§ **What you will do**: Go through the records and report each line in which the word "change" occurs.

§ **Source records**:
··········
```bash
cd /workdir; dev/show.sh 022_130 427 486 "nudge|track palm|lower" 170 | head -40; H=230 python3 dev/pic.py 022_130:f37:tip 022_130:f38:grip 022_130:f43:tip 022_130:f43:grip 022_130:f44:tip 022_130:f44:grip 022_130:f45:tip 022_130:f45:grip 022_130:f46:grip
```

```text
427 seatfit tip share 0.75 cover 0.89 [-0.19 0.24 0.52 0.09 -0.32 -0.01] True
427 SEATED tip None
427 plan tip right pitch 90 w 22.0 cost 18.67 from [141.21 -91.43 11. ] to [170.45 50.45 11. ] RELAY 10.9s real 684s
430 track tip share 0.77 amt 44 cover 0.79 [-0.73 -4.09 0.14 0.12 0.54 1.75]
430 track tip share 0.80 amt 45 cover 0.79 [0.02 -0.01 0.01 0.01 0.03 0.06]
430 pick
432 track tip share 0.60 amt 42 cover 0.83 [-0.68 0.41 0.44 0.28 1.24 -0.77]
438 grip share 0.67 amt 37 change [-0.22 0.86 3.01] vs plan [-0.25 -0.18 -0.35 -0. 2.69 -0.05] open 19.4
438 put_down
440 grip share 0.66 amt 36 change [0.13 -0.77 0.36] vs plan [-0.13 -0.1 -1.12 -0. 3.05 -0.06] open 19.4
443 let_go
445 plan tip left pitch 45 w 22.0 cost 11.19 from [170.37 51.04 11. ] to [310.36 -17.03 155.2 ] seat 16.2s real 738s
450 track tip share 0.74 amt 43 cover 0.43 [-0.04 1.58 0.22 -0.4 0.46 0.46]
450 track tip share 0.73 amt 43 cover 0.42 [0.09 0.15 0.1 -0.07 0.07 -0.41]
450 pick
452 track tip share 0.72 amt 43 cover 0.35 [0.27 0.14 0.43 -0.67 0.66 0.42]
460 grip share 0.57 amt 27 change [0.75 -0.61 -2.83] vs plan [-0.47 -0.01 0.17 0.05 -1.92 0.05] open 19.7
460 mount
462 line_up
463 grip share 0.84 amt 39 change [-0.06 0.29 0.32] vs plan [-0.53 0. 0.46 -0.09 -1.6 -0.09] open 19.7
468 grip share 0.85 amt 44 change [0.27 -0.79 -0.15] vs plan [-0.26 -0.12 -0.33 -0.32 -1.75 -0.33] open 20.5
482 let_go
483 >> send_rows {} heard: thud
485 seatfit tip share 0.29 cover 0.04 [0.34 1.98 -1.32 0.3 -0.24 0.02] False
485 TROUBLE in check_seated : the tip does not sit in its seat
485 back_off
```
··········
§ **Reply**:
438 grip share 0.67 amt 37 change [-0.22 0.86 3.01] vs plan [-0.25 -0.18 -0.35 -0. 2.69 -0.05] open 19.4
440 grip share 0.66 amt 36 change [0.13 -0.77 0.36] vs plan [-0.13 -0.1 -1.12 -0. 3.05 -0.06] open 19.4
460 grip share 0.57 amt 27 change [0.75 -0.61 -2.83] vs plan [-0.47 -0.01 0.17 0.05 -1.92 0.05] open 19.7
463 grip share 0.84 amt 39 change [-0.06 0.29 0.32] vs plan [-0.53 0. 0.46 -0.09 -1.6 -0.09] open 19.7
468 grip share 0.85 amt 44 change [0.27 -0.79 -0.15] vs plan [-0.26 -0.12 -0.33 -0.32 -1.75 -0.33] open 20.5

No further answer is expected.